Sumemos pues también a todas las niñas y niños que viven infiernos cotidianos. Que no mueren, pero son torturados física y psicológicamente a diario. Aquellos a quienes van dirigidos los insultos y crueles amenazas que entran por mi ventana mientras escribo estas líneas.
¿Seguimos sumando? Son muchísimos los niños y las niñas que cabrían en esta conmemoración anual. Y estoy segura de que a la mayoría ni siquiera los vemos sufrir. Eso es lo peor nuestra cultura ha creado el mito de la infancia feliz; un mito tan eficaz, que borra los recuerdos de nuestra propia infancia y nos ciega ante la infelicidad de nuestros niños.
Para sobrevivir como especie es una ventaja evolutiva creer que ser pequeño es ser feliz. Así, creemos honestamente que traer niños al mundo equivale hacerlos felices. Otra función de este mito es anestesiar a los papás y mamás, y en general a los adultos que tenemos nenes a nuestro cargo, ante el dolor, el malestar y el enojo que nosotros mismos causamos a los niños, incluso cuando los amamos mucho. Por supuesto, todo empeora cuando los papás no aman a sus nenes.
Muchos, muchísimos, no los aman. Otro mito dice que esto es imposible, pese a ser evidente. Pero eso es otro tema y no quiero mezclarlo con el de la infelicidad de los chiquitos.
Al creer el mito de que los niños son esencialmente felices, los adultos no nos sentimos culpables, y podemos cerrar los ojos ante la absoluta y desgarradora impotencia infantil. Los adultos no vemos su sufrimiento. ¿Reconocemos, por ejemplo, el dolor del abandono que sufre un nene o una nena al ser desplazado por la hermanita recién nacida? No lo vemos. Creemos absolutamente en el mito de la felicidad infantil, aunque el niño llore, patee y hasta deje de respirar a veces.
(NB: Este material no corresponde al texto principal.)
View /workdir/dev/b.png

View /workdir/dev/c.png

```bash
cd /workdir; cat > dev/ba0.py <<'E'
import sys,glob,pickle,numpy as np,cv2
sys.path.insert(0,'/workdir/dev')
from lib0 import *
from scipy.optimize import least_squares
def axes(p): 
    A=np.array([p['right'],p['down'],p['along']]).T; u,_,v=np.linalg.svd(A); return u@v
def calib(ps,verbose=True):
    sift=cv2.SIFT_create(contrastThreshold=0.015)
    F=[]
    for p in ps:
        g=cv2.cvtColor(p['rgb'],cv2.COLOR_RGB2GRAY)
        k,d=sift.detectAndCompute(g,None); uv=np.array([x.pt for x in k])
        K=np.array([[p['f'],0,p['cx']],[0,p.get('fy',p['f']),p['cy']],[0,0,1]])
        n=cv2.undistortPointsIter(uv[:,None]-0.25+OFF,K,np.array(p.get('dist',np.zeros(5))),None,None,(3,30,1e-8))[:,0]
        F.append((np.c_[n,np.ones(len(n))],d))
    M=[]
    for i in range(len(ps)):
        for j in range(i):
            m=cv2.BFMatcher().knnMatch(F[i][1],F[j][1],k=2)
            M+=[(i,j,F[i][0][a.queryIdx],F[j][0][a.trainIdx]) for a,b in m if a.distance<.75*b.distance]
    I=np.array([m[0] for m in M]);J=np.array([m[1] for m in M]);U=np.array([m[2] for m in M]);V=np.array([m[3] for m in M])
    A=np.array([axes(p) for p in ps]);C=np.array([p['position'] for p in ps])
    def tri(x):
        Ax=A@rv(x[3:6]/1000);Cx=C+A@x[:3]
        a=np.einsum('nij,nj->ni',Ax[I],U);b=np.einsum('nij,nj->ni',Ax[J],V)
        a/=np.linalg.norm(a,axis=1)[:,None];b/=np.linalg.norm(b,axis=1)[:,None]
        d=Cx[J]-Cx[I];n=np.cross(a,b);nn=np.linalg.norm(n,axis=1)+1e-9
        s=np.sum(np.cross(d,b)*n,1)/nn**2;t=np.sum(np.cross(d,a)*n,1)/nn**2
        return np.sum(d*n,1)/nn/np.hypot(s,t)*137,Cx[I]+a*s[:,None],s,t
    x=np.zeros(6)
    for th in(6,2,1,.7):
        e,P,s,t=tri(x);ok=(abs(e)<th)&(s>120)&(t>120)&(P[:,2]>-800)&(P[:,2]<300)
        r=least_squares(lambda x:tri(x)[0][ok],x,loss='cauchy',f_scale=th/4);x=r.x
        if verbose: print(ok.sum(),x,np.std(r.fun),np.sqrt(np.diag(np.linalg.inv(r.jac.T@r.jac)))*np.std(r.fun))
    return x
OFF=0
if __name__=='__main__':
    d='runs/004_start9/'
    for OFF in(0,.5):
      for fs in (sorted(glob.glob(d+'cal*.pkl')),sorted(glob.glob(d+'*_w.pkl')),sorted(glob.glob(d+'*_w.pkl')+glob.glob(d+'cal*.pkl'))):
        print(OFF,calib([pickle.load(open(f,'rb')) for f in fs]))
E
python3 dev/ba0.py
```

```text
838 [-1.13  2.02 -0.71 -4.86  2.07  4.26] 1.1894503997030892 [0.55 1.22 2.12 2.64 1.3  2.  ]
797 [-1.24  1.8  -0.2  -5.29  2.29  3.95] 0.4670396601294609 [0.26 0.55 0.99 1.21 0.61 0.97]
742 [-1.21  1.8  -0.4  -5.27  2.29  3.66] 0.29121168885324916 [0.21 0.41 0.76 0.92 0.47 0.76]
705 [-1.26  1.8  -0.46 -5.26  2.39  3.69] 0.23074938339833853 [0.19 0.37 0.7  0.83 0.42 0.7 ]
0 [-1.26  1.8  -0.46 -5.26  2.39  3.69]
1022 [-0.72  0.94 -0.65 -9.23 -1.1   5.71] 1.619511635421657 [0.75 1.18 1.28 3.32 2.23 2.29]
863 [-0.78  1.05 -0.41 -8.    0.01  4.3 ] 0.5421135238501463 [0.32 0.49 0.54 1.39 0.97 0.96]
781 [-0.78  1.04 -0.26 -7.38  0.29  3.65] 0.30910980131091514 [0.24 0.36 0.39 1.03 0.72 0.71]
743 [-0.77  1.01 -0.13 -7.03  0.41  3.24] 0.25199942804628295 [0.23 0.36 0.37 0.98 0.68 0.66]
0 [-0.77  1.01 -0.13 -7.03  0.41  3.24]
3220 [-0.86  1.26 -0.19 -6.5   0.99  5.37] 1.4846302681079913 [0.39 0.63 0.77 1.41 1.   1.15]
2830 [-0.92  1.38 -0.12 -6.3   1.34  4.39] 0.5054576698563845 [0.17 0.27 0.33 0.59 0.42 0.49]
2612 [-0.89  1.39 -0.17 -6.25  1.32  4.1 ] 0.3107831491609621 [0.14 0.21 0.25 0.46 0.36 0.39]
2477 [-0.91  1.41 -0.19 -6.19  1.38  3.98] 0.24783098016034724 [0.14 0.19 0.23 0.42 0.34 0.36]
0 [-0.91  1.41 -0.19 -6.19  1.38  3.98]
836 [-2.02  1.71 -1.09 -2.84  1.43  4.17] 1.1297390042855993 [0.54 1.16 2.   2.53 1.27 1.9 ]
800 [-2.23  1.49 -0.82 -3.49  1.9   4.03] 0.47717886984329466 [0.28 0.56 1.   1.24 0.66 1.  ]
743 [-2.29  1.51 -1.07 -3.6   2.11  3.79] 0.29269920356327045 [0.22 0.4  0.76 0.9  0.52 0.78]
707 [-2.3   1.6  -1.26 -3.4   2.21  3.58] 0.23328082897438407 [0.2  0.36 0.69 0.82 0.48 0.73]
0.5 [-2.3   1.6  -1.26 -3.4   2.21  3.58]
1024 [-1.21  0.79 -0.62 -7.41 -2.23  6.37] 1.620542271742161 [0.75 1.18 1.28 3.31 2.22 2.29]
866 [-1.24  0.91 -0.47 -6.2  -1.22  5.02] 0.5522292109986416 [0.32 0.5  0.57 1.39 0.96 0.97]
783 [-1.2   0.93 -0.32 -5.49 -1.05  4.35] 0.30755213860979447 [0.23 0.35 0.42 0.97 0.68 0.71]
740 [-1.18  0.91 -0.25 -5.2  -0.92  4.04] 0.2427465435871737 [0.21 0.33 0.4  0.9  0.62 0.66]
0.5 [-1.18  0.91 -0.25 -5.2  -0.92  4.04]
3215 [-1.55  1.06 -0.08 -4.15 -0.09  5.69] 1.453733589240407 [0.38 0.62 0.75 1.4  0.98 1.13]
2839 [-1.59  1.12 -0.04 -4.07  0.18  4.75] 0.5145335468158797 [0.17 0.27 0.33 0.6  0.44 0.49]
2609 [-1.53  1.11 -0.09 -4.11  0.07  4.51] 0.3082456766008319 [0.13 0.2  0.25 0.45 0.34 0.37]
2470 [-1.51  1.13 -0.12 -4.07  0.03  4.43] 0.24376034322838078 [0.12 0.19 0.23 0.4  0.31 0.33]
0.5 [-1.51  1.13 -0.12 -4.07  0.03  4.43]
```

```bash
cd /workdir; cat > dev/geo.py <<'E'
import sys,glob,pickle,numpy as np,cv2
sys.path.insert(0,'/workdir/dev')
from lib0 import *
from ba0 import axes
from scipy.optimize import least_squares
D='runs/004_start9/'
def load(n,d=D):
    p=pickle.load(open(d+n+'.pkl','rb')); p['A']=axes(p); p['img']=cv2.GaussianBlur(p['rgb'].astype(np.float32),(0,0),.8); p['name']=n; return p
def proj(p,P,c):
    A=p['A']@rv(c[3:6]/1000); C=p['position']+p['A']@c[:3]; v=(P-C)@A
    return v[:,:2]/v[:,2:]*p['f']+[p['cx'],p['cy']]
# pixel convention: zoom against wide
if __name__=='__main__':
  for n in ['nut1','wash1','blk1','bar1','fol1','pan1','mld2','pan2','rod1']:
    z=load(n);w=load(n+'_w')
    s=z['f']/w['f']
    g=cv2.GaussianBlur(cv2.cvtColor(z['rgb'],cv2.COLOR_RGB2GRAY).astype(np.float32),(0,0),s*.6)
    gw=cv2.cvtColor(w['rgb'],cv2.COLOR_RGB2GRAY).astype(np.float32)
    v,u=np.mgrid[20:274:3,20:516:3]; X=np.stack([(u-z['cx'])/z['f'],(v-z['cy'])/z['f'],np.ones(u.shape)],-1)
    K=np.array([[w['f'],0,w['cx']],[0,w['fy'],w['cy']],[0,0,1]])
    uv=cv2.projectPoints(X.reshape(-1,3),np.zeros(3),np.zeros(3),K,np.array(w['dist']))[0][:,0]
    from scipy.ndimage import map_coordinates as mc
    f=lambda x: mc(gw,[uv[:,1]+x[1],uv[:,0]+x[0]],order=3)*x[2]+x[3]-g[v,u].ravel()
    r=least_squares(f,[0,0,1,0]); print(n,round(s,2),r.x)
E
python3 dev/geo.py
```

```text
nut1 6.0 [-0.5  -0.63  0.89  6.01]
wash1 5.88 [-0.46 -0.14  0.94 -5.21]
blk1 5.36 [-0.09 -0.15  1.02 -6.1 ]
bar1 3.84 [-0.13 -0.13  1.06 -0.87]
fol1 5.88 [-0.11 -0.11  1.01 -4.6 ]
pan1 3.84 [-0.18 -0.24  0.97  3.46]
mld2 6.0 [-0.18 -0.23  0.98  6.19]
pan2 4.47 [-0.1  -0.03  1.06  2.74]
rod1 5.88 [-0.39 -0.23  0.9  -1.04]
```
Los niños y las niñas deberían nacer cuando se les desea; cuando se han sopesado las consecuencias de su nacimiento; cuando se han previsto sus necesidades. Para ello debe asegurarse el control de la natalidad y la interrupción de embarazos no deseados. Luego, debe haber una red de servicios suficientes y de calidad, sin riesgos de incendios y masacres, para las madres y padres trabajadores. Y la educación debe ser de calidad, en todas y cada una de las escuelas. Y esto sólo para empezar.
Sea pues dolorosamente bienvenido el día de luto nacional. Cada año, al menos un día nos obligaremos a recordar que los niños y las niñas sufren y mueren por nuestra culpa, por nuestra complicidad o nuestro descuido; y que deben modificarse leyes y costumbres para poner alto a una barbarie incompatible con nuestra realidad y nuestro siglo; porque, como nos recordará cada año el calendario justo en el 5 de junio, lo que estamos cometiendo contra la infancia se llama matar; matar impunemente.